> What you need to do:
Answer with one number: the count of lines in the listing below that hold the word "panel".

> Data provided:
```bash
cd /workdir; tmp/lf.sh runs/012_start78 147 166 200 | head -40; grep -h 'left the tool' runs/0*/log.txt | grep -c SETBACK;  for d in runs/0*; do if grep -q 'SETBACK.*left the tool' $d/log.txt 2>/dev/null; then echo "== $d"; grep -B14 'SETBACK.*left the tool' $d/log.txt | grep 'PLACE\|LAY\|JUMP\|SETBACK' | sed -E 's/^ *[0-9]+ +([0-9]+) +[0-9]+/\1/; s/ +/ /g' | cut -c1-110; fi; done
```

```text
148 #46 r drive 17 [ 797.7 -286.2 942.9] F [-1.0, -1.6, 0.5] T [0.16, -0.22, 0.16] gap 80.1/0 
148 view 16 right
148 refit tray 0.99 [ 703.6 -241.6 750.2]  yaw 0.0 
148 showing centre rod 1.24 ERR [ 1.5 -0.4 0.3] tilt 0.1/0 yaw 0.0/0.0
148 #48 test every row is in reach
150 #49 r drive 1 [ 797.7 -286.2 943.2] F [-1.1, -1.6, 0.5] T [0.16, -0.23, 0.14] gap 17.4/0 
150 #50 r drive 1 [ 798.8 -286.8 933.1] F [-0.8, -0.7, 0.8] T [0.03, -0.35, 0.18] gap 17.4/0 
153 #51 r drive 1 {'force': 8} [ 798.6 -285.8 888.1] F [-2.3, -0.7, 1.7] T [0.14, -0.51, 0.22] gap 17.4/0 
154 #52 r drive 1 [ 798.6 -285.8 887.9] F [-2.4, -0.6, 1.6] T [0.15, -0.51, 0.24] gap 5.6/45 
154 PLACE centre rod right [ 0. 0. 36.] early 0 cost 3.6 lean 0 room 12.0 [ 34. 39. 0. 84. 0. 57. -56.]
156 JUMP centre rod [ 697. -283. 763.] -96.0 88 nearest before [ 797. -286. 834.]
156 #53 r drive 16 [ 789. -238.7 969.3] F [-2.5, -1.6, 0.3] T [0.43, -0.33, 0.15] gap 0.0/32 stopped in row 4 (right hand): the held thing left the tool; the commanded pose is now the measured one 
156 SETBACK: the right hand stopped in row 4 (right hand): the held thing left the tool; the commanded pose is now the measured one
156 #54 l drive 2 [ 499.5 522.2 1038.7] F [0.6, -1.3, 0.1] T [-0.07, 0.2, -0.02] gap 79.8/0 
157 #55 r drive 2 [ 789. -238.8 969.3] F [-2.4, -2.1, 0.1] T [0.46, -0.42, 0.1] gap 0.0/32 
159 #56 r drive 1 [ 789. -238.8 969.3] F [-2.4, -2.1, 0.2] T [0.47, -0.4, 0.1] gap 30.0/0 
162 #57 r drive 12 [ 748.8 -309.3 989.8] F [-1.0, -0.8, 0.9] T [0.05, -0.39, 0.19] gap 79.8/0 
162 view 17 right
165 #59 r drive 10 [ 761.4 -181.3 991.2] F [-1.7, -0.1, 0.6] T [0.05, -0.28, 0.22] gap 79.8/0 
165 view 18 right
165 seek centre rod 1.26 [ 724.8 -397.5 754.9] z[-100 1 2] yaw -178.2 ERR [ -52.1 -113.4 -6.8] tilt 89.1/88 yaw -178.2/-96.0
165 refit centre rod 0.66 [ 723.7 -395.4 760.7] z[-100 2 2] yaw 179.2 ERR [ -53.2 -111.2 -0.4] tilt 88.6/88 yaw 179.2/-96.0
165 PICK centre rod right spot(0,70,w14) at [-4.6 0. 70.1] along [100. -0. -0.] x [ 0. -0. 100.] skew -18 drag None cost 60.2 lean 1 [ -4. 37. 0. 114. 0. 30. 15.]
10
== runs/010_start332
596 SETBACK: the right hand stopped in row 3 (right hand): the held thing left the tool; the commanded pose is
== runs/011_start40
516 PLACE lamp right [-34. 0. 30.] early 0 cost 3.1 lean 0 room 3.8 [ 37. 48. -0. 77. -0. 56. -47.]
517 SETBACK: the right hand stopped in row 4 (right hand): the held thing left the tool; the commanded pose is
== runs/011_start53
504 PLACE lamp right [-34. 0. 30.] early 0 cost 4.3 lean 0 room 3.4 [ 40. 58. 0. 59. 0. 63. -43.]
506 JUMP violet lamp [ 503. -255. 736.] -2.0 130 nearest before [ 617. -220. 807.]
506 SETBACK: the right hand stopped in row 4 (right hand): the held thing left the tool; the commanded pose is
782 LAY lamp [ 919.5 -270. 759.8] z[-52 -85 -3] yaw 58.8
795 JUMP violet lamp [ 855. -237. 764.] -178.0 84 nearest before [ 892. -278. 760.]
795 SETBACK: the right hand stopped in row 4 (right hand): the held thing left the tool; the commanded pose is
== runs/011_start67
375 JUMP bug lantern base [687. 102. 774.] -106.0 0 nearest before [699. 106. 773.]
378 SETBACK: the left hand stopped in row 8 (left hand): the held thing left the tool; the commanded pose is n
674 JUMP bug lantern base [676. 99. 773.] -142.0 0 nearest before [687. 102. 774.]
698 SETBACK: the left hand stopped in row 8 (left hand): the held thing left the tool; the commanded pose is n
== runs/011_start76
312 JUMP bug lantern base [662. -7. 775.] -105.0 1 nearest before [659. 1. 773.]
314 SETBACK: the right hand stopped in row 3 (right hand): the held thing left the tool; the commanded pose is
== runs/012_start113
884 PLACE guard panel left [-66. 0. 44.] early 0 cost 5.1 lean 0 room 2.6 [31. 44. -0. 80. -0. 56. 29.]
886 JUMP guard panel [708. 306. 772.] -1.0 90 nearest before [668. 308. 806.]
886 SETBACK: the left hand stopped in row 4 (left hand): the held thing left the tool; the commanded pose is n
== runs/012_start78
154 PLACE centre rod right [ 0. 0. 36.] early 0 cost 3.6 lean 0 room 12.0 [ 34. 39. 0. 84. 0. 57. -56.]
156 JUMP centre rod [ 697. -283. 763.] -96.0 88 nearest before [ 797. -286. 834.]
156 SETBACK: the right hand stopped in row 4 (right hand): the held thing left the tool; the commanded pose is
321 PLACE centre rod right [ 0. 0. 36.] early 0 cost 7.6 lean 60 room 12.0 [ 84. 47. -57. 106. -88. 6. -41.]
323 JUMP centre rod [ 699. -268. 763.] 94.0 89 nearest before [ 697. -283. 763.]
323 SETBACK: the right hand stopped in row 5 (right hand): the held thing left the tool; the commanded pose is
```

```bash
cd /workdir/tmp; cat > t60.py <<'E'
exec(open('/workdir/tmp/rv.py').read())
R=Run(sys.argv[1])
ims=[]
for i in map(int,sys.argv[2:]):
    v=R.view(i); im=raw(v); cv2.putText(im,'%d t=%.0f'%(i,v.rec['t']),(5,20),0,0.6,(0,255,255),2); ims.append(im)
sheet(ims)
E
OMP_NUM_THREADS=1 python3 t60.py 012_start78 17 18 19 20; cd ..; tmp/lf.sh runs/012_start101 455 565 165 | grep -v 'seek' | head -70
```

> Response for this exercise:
2